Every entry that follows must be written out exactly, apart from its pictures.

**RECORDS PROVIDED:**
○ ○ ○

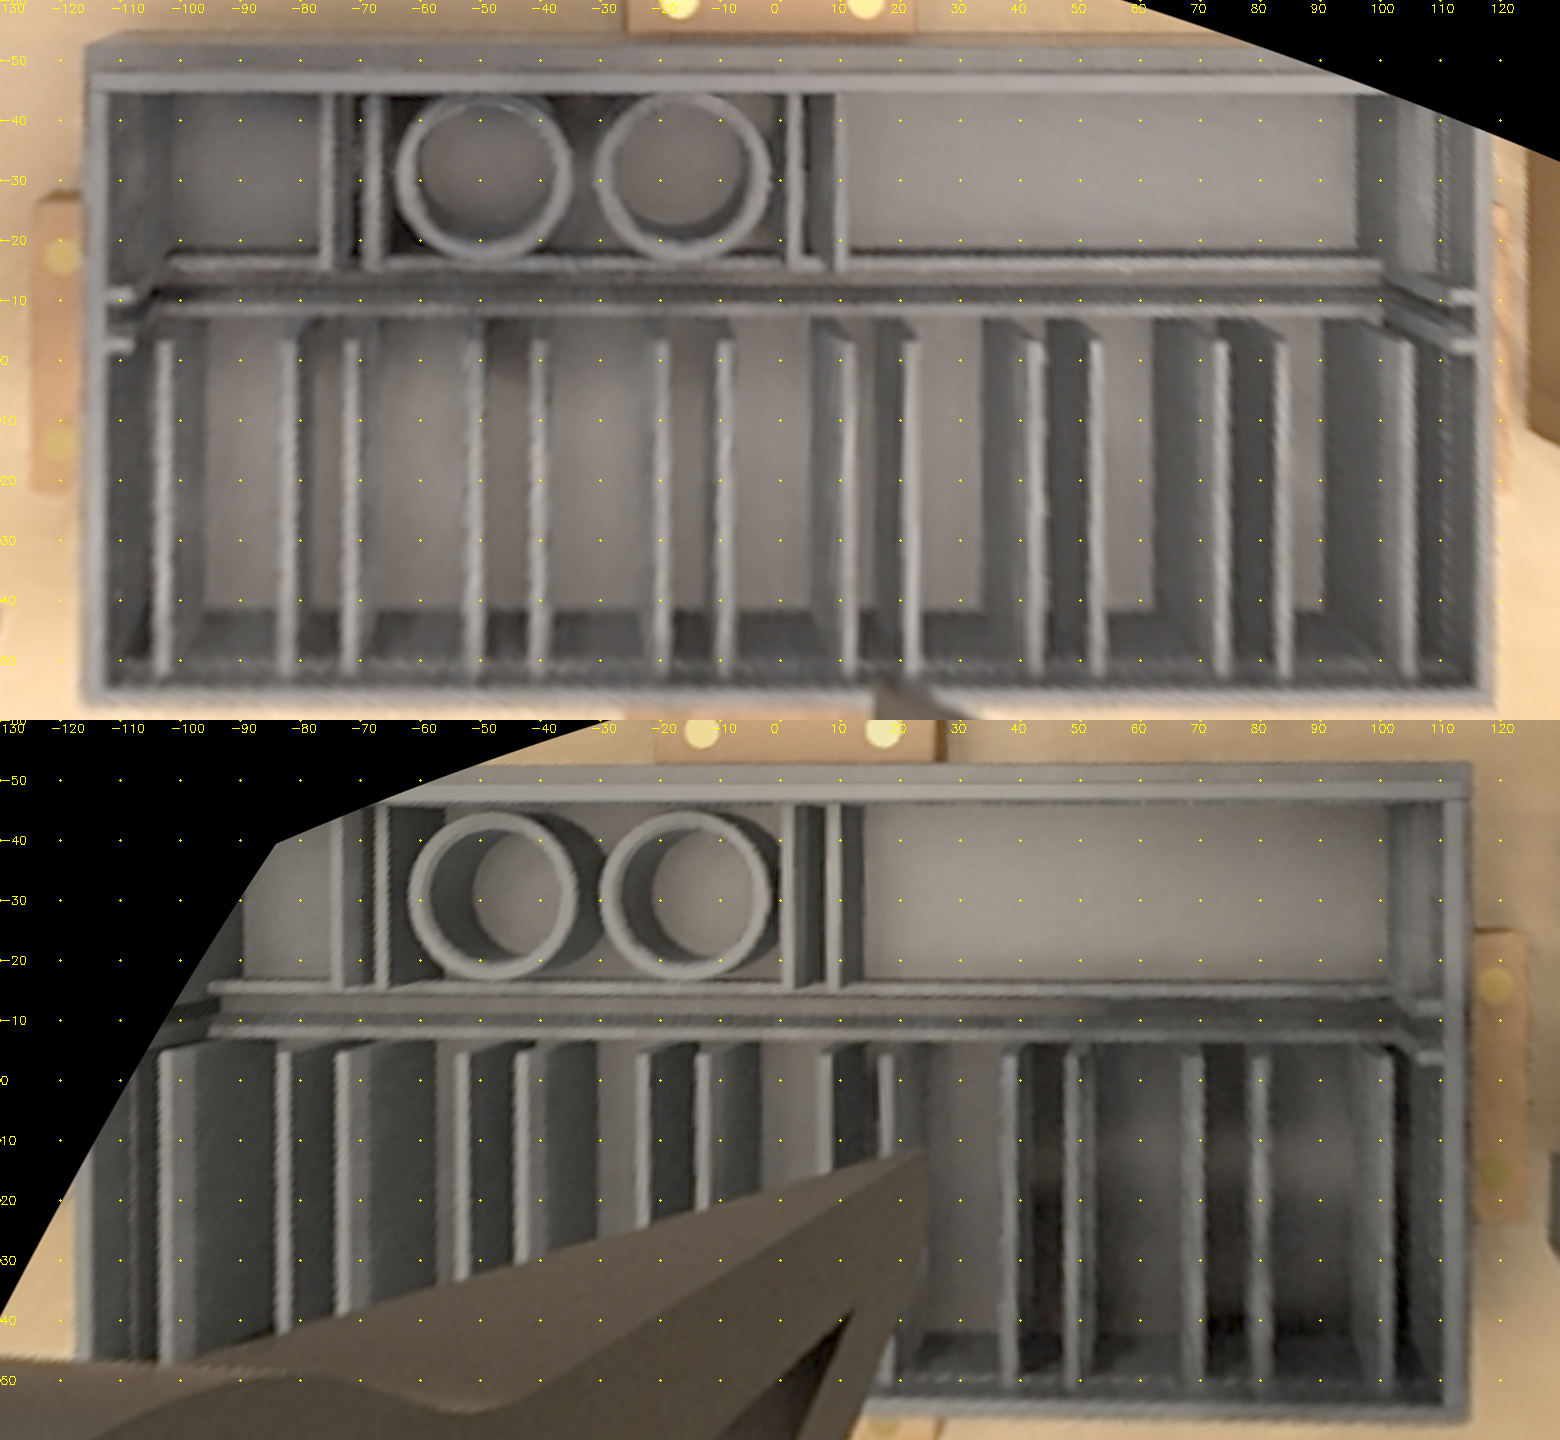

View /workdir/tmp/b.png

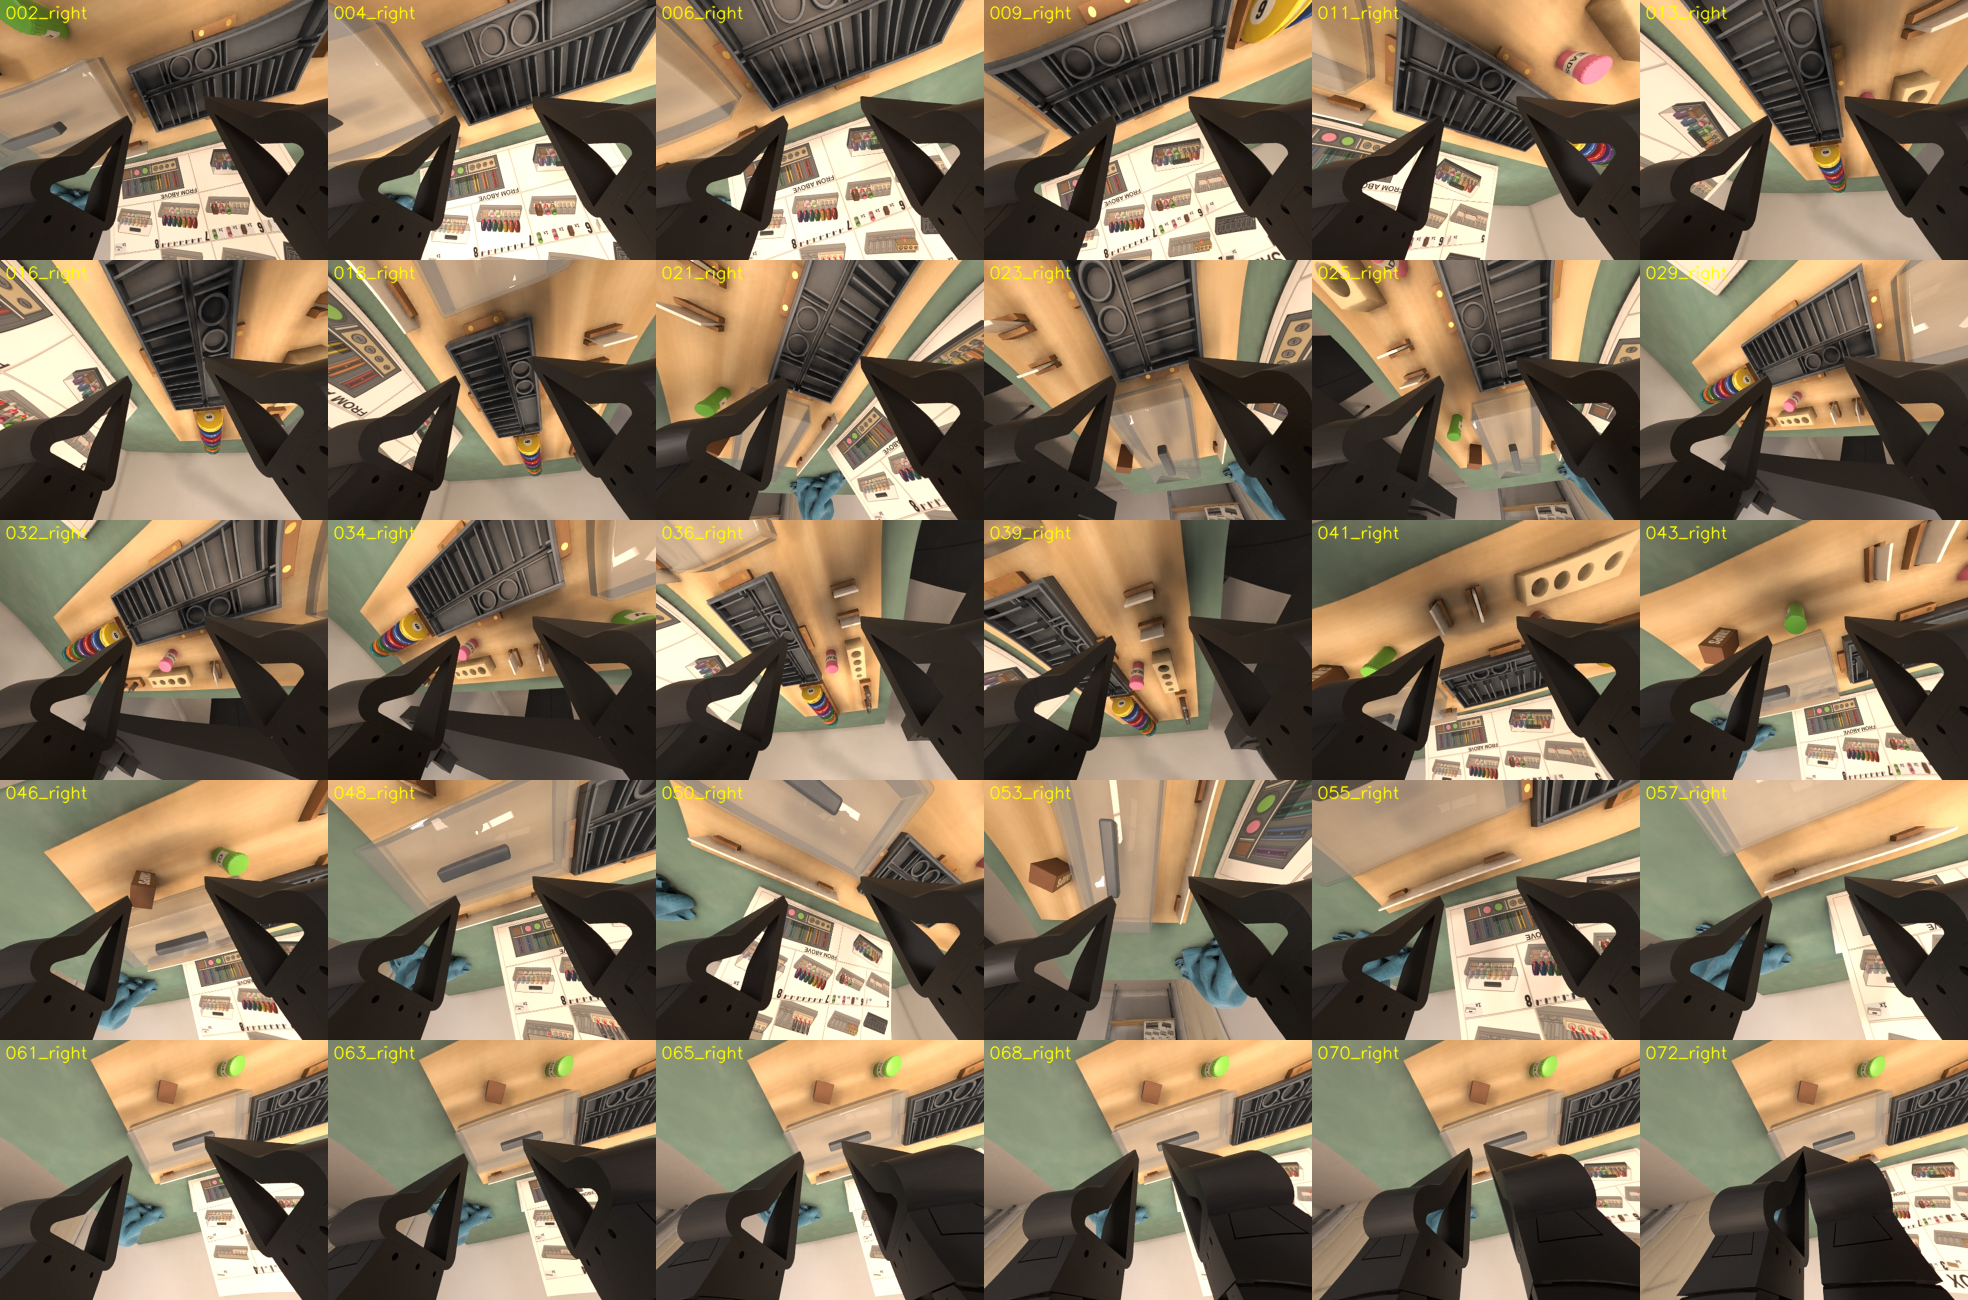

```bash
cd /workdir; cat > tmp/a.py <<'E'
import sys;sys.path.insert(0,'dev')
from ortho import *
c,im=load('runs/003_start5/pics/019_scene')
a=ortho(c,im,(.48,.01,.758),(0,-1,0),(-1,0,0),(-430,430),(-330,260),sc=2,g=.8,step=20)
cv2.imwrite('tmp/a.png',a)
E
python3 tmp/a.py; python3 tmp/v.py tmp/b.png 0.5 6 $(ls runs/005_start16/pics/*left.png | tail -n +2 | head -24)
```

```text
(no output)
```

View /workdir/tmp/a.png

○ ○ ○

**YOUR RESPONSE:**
View /workdir/tmp/b.png


```bash
cd /workdir; cat > tmp/a.py <<'E'
import sys;sys.path.insert(0,'dev')
from ortho import *
c,im=load('runs/003_start5/pics/019_scene')
a=ortho(c,im,(.48,.01,.758),(0,-1,0),(-1,0,0),(-430,430),(-330,260),sc=2,g=.8,step=20)
cv2.imwrite('tmp/a.png',a)
E
python3 tmp/a.py; python3 tmp/v.py tmp/b.png 0.5 6 $(ls runs/005_start16/pics/*left.png | tail -n +2 | head -24)
```

```text
(no output)
```

View /workdir/tmp/a.png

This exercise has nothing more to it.